B23C-0223:
The Effects of Modern-Day Cropland and Pasture Management on Vegetation Fire: An Earth System Modeling Approach

Tuesday, 16 December 2014
Sam S. Rabin1, Sergey Malyshev2, Elena Shevliakova2 and Stephen W Pacala1, (1)Princeton University, Ecology and Evolutionary Biology, Princeton, NJ, United States, (2)GFDL-Princeton University Cooperative Institute for Climate Science, Princeton, NJ, United States
Abstract:
Fire is a major component of the global carbon cycle, with some estimates of the associated emissions reaching 2.5 PgC/yr. This and the other impacts of biomass burning have driven efforts to improve its simulation in Earth system models. Recent global fire models usually include both bioclimatic and anthropogenic drivers of fire, with the latter (via population density and sometimes economic status) serving to increase or suppress burned area. Some models have added the representation of fire used in deforestation and cropland management, the extent and seasonal timing of which may not be accounted for by the usual approach to anthropogenic influence.

Human land use can also limit fire by fragmenting landscapes, but this process is not included in most global models. Moreover, although people often use fire to manage grazing lands for livestock, these practices have not been explicitly modeled (except as performed by pre-industrial societies). This could be important for regions such as sub-Saharan Africa, where the seasonality of pasture burning tends to differ from that of other lands, potentially influencing savanna-forest dynamics.
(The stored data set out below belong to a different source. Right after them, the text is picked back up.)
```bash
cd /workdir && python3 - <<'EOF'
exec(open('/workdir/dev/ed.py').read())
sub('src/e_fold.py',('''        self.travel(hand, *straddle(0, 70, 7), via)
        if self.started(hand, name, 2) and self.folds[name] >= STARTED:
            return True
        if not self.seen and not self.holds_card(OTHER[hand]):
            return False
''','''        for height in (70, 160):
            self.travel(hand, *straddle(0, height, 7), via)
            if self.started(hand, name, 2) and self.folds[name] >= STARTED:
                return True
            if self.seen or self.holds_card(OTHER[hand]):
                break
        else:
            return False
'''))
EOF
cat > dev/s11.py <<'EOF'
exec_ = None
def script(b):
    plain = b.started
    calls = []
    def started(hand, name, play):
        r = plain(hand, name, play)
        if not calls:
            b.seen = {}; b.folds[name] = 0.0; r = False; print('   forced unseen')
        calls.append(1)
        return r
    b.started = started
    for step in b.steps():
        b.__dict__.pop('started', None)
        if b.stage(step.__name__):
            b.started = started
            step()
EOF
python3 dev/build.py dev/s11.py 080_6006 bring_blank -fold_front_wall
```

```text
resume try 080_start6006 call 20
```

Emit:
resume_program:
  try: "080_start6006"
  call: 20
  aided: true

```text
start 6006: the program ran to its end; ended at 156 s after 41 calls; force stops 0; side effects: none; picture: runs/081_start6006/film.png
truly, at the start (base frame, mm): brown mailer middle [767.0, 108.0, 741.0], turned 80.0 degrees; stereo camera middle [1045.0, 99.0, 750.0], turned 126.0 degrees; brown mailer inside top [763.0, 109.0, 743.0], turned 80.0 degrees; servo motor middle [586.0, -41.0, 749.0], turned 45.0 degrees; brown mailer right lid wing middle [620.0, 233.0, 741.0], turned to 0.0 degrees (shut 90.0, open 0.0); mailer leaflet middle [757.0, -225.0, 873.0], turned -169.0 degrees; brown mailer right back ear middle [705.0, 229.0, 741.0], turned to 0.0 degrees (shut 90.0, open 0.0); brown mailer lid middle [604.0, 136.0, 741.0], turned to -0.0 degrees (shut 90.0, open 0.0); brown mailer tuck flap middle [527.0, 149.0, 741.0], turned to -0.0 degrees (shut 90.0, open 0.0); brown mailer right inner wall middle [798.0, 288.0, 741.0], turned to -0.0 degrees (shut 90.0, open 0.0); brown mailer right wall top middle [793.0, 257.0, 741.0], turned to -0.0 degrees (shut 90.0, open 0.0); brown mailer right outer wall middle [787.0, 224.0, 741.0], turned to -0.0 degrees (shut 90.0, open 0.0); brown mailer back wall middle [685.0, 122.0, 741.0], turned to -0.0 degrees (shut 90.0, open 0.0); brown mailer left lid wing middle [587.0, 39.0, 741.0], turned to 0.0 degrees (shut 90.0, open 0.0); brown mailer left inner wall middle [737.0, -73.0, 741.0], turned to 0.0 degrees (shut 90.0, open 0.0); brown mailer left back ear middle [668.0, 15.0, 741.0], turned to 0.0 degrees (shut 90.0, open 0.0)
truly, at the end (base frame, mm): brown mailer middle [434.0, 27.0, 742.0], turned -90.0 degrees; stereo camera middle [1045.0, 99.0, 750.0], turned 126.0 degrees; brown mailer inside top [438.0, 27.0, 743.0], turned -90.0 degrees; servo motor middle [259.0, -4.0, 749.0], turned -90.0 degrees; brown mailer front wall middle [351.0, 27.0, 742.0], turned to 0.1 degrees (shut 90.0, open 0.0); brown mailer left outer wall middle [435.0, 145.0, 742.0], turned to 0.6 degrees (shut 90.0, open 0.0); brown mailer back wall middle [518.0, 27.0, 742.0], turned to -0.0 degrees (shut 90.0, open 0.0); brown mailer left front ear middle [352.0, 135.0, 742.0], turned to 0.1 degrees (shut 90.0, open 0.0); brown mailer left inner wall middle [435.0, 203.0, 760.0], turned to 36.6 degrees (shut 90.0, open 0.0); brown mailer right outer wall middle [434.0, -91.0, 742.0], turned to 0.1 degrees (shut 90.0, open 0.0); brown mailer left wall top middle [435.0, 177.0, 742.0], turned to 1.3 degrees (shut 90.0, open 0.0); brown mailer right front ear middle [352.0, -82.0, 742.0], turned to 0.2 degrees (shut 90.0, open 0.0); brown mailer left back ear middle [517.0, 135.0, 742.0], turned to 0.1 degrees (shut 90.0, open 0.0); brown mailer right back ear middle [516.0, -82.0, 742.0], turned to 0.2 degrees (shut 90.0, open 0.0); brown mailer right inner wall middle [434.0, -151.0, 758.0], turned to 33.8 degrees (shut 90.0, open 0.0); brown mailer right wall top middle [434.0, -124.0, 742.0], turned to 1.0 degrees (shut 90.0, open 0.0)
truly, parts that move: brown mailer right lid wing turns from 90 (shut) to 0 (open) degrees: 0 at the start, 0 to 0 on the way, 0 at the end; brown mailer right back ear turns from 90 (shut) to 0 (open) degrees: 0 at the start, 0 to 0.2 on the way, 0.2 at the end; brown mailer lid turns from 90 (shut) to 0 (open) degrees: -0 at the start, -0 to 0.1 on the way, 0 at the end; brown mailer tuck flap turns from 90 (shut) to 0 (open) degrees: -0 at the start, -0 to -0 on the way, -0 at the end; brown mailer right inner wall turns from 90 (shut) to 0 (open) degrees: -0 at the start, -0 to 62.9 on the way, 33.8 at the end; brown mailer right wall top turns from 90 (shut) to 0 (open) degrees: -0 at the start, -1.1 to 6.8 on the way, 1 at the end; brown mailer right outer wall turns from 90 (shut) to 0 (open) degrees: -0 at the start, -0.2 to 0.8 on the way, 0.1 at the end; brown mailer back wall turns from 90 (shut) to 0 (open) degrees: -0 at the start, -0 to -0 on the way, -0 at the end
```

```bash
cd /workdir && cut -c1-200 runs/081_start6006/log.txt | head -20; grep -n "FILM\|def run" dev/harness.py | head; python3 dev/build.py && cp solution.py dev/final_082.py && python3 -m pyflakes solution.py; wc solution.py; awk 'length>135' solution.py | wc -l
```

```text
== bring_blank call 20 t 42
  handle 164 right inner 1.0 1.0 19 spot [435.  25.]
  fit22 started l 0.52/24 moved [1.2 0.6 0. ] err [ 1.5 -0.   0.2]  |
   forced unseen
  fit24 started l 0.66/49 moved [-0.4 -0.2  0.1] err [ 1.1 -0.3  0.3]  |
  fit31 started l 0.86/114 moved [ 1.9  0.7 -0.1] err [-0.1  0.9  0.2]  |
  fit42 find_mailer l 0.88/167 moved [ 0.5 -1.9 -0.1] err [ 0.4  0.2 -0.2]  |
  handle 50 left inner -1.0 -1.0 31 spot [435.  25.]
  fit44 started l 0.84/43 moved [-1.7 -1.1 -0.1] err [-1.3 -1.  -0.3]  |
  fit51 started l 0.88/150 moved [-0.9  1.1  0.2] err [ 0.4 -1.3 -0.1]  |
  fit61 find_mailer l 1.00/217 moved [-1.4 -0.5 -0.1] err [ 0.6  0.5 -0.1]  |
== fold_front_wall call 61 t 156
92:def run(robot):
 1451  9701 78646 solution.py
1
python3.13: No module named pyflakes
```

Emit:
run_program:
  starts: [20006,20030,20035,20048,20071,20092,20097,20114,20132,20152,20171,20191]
Recent efforts elucidating the effects of cropland and pasture on fire regimes at regional scales provide insight into these processes. Using this new understanding, we have developed a fire model with structurally distinct modules for burning of croplands, pasture, and primary and secondary lands, as well as fire use for deforestation. Parameters for each are rigorously constrained using remote-sensing observations of burned area. This structure allows us to disentangle agricultural practices and fragmentation effects from the endogenous processes driving fire on non-agricultural land, resulting in a better ability to simulate how fire works at large scales. This is critical for modeling the future of fire and all the parts of the Earth system that it affects, including vegetation distributions, nutrient cycling, and biosphere-atmosphere interactions.

In this work, we introduce the structure of the fire model and how it was parameterized. We then compare its performance with observations of burned area and previous global fire models, with a focus on regions where cropland or pasture predominates and especially where people use fire in their management.